Gruvi Weekly Digest #99 – Social Media Killed the TV Star
A weekly catch up on things we’ve found interesting over the past week.
Instagram has recently announced the launch of IGTV, a new broadcasting platform where users can watch long video in a vertical format. IGTV is building off the popularity of Instagram Stories as a format and the lessons learned from YouTube’s community of content creators.
A couple of weeks back, we shared a study by Zenith that showed that media consumption via the internet keeps increasing. The study projected that it will surpass TV viewerships (in hours/ day) by 2019. If IGTV proves successful, it will likely play a key role in driving this increase.
In his explanation of how IGTV will work, Kevin Systrom, Instagram co-founder, hinted at one of the key elements which they are counting on for success- already established influencers/ creators:
(…) in IGTV, the creators are the channels. When you follow a creator on Instagram, their IGTV channel will show up for you to watch. Anyone can be a creator — you can upload your own IGTV videos in the app or on the web to start your own channel.

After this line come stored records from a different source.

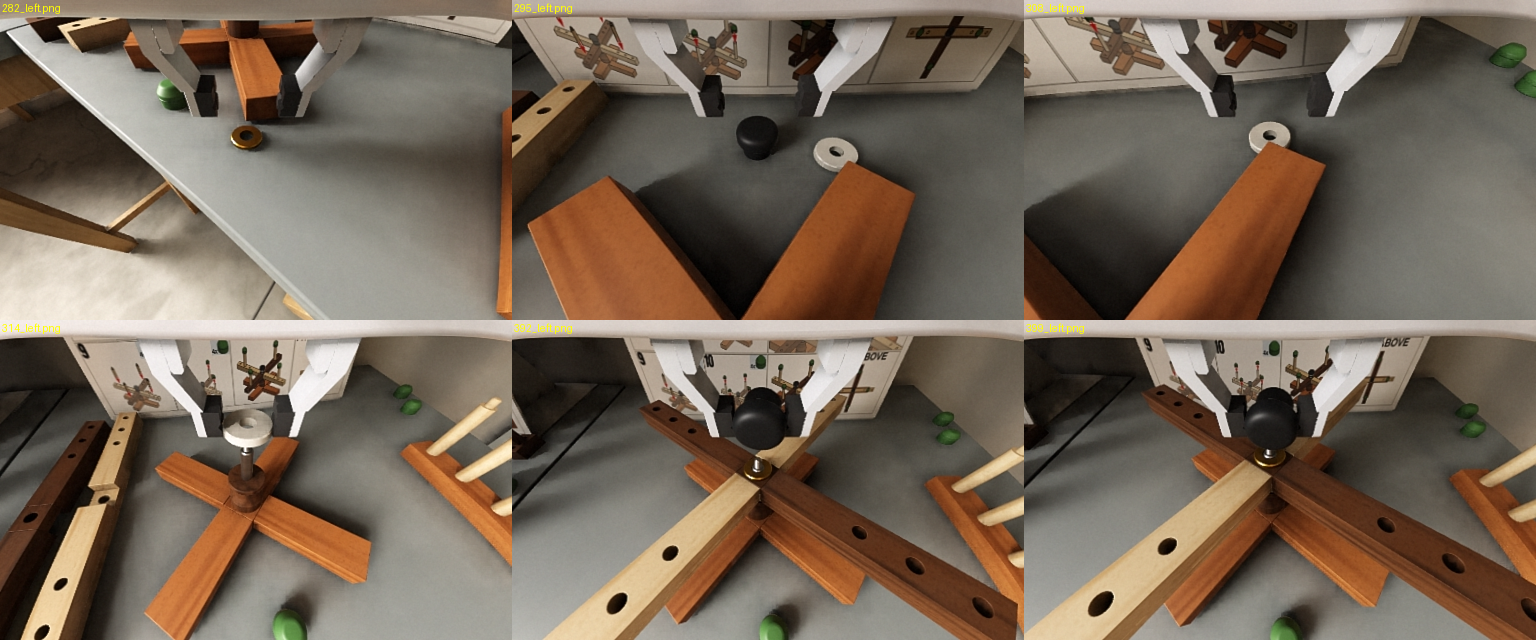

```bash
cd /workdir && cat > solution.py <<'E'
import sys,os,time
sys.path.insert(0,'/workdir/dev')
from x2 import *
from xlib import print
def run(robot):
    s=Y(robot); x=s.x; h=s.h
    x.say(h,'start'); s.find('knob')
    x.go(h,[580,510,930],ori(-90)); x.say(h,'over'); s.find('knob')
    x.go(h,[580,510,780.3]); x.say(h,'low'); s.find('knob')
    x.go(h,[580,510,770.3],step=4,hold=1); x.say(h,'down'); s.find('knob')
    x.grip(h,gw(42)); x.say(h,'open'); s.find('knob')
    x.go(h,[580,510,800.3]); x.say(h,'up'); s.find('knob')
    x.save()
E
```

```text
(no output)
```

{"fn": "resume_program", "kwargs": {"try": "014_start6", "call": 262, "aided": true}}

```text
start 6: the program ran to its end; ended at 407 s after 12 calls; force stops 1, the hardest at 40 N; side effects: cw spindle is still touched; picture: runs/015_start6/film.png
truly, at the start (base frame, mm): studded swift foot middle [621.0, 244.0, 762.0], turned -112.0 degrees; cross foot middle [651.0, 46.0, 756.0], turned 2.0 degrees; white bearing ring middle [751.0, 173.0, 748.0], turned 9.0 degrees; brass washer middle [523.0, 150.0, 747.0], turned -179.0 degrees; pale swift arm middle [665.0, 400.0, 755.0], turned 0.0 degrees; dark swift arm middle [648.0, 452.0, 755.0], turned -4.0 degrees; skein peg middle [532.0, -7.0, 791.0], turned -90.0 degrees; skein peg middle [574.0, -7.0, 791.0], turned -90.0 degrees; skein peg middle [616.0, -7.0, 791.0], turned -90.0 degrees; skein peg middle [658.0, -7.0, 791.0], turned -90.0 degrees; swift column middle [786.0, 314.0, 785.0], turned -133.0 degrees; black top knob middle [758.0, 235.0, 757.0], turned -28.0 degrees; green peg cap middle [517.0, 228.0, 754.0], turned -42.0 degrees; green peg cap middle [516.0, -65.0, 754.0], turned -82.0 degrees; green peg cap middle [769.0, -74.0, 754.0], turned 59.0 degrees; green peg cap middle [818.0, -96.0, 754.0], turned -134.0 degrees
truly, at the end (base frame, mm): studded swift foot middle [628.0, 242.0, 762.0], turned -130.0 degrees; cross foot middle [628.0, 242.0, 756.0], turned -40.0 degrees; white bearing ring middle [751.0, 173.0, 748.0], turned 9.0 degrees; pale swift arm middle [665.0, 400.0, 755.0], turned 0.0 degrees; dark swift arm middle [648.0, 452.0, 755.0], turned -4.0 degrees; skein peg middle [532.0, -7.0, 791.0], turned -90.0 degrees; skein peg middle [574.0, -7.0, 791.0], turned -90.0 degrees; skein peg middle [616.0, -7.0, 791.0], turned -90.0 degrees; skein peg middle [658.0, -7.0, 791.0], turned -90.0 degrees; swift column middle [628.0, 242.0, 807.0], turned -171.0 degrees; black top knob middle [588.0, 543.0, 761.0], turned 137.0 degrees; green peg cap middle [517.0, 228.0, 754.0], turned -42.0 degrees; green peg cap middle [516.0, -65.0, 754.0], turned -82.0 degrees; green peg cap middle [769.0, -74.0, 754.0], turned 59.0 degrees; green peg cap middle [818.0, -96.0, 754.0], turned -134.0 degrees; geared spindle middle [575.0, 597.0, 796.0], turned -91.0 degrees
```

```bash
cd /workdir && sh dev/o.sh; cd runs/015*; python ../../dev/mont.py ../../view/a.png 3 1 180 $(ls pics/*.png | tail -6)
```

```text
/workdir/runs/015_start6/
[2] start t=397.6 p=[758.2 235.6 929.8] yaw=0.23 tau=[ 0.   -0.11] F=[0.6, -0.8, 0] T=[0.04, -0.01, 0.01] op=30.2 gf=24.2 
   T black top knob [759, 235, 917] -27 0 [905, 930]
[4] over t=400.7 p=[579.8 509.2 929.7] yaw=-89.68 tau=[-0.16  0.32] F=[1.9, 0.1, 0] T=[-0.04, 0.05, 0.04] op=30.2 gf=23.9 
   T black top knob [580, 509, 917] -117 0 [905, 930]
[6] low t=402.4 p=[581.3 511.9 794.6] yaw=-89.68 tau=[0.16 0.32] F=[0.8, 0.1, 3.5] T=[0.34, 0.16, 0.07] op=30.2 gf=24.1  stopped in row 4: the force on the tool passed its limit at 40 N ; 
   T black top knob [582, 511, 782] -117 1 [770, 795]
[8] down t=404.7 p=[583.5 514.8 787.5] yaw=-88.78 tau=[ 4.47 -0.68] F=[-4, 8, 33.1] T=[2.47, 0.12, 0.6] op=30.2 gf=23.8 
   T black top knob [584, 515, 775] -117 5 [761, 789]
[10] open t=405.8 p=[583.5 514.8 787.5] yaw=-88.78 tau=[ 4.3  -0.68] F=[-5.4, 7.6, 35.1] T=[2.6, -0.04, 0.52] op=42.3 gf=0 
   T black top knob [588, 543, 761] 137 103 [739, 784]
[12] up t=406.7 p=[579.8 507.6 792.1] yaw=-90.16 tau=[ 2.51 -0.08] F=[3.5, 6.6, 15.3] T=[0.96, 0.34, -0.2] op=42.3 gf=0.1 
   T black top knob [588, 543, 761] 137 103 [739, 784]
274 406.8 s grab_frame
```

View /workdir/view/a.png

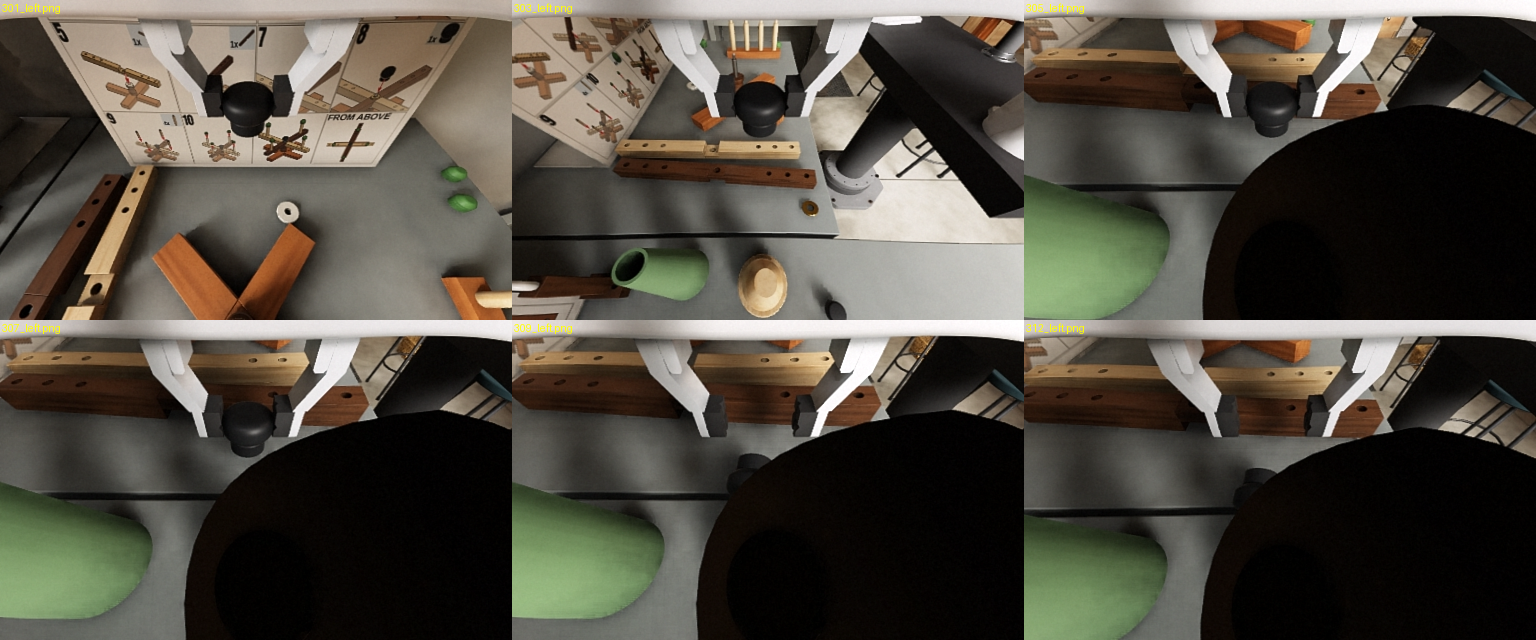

As there are no ads (yet) on the new platform, it will be interesting to see how brands will use this new platform; it wouldn’t be unexpected if we’d start seeing professional creators being commissioned with creating vertical format content.
Read and find more about IGTV content here.
Other articles of note
Major streaming platforms are spending more money to drive the number of subscriptions. HBO has already been producing and supporting local content across Europe for the last decade. Netflix and Amazon are starting to follow this trend.
This is also about politics for EU broadcasters, producers, filmmakers, and politicians. They want to see the US streaming services investing more in the local industry (as opposed to just capitalising on the local audience).
Find more about projects currently in development here.
Netflix is definitely following the trends this year. Either in supporting European original content, or in increasing awareness about racial issues.
Netflix CEO Reed Hastings fired Jonathan Friedland who has served as chief communications officer for the past six years after “insensitive” remarks Friedland had made to his team.
Read more about it here.
Featured image via TechCrunch.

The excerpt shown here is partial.